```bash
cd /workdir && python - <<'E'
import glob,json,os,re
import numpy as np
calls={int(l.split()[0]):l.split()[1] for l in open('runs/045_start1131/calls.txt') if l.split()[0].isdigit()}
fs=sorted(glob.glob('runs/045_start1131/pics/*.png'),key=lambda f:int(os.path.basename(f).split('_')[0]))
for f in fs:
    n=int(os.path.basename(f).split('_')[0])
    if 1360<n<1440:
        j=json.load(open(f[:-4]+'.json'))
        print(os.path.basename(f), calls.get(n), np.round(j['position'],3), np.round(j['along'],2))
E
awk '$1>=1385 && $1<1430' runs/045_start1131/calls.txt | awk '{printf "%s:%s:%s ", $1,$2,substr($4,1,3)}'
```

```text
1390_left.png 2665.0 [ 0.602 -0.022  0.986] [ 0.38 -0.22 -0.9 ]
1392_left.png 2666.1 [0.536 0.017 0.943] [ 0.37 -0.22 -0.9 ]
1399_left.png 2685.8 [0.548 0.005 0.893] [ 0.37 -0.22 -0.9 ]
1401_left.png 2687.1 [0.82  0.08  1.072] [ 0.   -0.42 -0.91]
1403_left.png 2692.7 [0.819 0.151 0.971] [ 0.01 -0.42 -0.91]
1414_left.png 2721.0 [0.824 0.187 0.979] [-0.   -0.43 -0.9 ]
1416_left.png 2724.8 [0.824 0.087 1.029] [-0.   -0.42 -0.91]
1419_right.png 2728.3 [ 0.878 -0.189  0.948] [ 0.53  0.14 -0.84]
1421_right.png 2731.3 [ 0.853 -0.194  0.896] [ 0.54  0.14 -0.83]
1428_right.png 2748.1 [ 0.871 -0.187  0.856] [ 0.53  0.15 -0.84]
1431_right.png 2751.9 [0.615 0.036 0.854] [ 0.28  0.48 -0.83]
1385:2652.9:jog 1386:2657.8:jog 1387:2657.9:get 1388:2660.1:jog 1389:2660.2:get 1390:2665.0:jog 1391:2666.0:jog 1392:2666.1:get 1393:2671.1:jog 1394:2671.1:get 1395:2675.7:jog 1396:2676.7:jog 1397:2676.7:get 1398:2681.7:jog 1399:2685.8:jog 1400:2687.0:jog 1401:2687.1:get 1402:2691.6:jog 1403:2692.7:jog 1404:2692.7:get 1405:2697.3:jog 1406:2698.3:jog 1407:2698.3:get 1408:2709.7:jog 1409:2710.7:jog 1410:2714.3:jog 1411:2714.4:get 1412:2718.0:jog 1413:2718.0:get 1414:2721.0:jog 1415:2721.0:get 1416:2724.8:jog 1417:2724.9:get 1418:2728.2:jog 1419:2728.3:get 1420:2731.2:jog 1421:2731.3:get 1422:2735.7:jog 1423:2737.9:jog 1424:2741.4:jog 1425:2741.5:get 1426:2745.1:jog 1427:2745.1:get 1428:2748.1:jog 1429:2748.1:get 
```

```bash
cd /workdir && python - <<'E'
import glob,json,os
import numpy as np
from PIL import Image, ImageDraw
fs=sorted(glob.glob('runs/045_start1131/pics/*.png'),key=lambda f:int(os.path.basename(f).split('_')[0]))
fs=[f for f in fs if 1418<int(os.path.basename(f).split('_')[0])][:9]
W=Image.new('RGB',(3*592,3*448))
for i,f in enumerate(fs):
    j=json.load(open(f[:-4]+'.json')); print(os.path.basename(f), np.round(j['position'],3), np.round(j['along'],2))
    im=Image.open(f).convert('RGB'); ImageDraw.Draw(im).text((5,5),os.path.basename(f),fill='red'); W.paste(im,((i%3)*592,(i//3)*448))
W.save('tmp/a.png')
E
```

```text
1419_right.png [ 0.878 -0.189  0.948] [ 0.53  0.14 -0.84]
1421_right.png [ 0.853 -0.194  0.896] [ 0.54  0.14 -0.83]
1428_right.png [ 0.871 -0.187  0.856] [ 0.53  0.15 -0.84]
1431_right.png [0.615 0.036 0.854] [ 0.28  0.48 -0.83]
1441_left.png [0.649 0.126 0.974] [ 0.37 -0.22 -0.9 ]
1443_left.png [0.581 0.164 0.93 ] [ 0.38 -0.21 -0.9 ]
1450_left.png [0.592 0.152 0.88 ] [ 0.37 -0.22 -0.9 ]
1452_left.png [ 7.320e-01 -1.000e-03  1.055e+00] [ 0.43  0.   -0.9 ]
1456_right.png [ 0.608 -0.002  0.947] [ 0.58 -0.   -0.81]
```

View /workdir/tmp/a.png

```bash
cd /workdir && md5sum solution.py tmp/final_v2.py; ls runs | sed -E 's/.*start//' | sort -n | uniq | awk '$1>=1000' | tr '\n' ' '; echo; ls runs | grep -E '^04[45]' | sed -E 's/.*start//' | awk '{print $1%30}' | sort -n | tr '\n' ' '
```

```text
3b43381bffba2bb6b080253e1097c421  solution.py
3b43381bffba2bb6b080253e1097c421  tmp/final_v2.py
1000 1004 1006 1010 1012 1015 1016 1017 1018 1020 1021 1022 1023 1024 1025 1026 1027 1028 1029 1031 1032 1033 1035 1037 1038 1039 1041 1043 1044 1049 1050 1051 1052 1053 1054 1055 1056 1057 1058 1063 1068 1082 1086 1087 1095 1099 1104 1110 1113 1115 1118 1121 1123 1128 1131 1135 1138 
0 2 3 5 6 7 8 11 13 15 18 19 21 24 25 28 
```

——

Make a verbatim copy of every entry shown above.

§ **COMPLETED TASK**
```bash
cd /workdir && python - <<'E'
import glob,json,os,re
import numpy as np
calls={int(l.split()[0]):l.split()[1] for l in open('runs/045_start1131/calls.txt') if l.split()[0].isdigit()}
fs=sorted(glob.glob('runs/045_start1131/pics/*.png'),key=lambda f:int(os.path.basename(f).split('_')[0]))
for f in fs:
    n=int(os.path.basename(f).split('_')[0])
    if 1360<n<1440:
        j=json.load(open(f[:-4]+'.json'))
        print(os.path.basename(f), calls.get(n), np.round(j['position'],3), np.round(j['along'],2))
E
awk '$1>=1385 && $1<1430' runs/045_start1131/calls.txt | awk '{printf "%s:%s:%s ", $1,$2,substr($4,1,3)}'
```

```text
1390_left.png 2665.0 [ 0.602 -0.022  0.986] [ 0.38 -0.22 -0.9 ]
1392_left.png 2666.1 [0.536 0.017 0.943] [ 0.37 -0.22 -0.9 ]
1399_left.png 2685.8 [0.548 0.005 0.893] [ 0.37 -0.22 -0.9 ]
1401_left.png 2687.1 [0.82  0.08  1.072] [ 0.   -0.42 -0.91]
1403_left.png 2692.7 [0.819 0.151 0.971] [ 0.01 -0.42 -0.91]
1414_left.png 2721.0 [0.824 0.187 0.979] [-0.   -0.43 -0.9 ]
1416_left.png 2724.8 [0.824 0.087 1.029] [-0.   -0.42 -0.91]
1419_right.png 2728.3 [ 0.878 -0.189  0.948] [ 0.53  0.14 -0.84]
1421_right.png 2731.3 [ 0.853 -0.194  0.896] [ 0.54  0.14 -0.83]
1428_right.png 2748.1 [ 0.871 -0.187  0.856] [ 0.53  0.15 -0.84]
1431_right.png 2751.9 [0.615 0.036 0.854] [ 0.28  0.48 -0.83]
1385:2652.9:jog 1386:2657.8:jog 1387:2657.9:get 1388:2660.1:jog 1389:2660.2:get 1390:2665.0:jog 1391:2666.0:jog 1392:2666.1:get 1393:2671.1:jog 1394:2671.1:get 1395:2675.7:jog 1396:2676.7:jog 1397:2676.7:get 1398:2681.7:jog 1399:2685.8:jog 1400:2687.0:jog 1401:2687.1:get 1402:2691.6:jog 1403:2692.7:jog 1404:2692.7:get 1405:2697.3:jog 1406:2698.3:jog 1407:2698.3:get 1408:2709.7:jog 1409:2710.7:jog 1410:2714.3:jog 1411:2714.4:get 1412:2718.0:jog 1413:2718.0:get 1414:2721.0:jog 1415:2721.0:get 1416:2724.8:jog 1417:2724.9:get 1418:2728.2:jog 1419:2728.3:get 1420:2731.2:jog 1421:2731.3:get 1422:2735.7:jog 1423:2737.9:jog 1424:2741.4:jog 1425:2741.5:get 1426:2745.1:jog 1427:2745.1:get 1428:2748.1:jog 1429:2748.1:get 
```

```bash
cd /workdir && python - <<'E'
import glob,json,os
import numpy as np
from PIL import Image, ImageDraw
fs=sorted(glob.glob('runs/045_start1131/pics/*.png'),key=lambda f:int(os.path.basename(f).split('_')[0]))
fs=[f for f in fs if 1418<int(os.path.basename(f).split('_')[0])][:9]
W=Image.new('RGB',(3*592,3*448))
for i,f in enumerate(fs):
    j=json.load(open(f[:-4]+'.json')); print(os.path.basename(f), np.round(j['position'],3), np.round(j['along'],2))
    im=Image.open(f).convert('RGB'); ImageDraw.Draw(im).text((5,5),os.path.basename(f),fill='red'); W.paste(im,((i%3)*592,(i//3)*448))
W.save('tmp/a.png')
E
```

```text
1419_right.png [ 0.878 -0.189  0.948] [ 0.53  0.14 -0.84]
1421_right.png [ 0.853 -0.194  0.896] [ 0.54  0.14 -0.83]
1428_right.png [ 0.871 -0.187  0.856] [ 0.53  0.15 -0.84]
1431_right.png [0.615 0.036 0.854] [ 0.28  0.48 -0.83]
1441_left.png [0.649 0.126 0.974] [ 0.37 -0.22 -0.9 ]
1443_left.png [0.581 0.164 0.93 ] [ 0.38 -0.21 -0.9 ]
1450_left.png [0.592 0.152 0.88 ] [ 0.37 -0.22 -0.9 ]
1452_left.png [ 7.320e-01 -1.000e-03  1.055e+00] [ 0.43  0.   -0.9 ]
1456_right.png [ 0.608 -0.002  0.947] [ 0.58 -0.   -0.81]
```

View /workdir/tmp/a.png

```bash
cd /workdir && md5sum solution.py tmp/final_v2.py; ls runs | sed -E 's/.*start//' | sort -n | uniq | awk '$1>=1000' | tr '\n' ' '; echo; ls runs | grep -E '^04[45]' | sed -E 's/.*start//' | awk '{print $1%30}' | sort -n | tr '\n' ' '
```

```text
3b43381bffba2bb6b080253e1097c421  solution.py
3b43381bffba2bb6b080253e1097c421  tmp/final_v2.py
1000 1004 1006 1010 1012 1015 1016 1017 1018 1020 1021 1022 1023 1024 1025 1026 1027 1028 1029 1031 1032 1033 1035 1037 1038 1039 1041 1043 1044 1049 1050 1051 1052 1053 1054 1055 1056 1057 1058 1063 1068 1082 1086 1087 1095 1099 1104 1110 1113 1115 1118 1121 1123 1128 1131 1135 1138 
0 2 3 5 6 7 8 11 13 15 18 19 21 24 25 28 
```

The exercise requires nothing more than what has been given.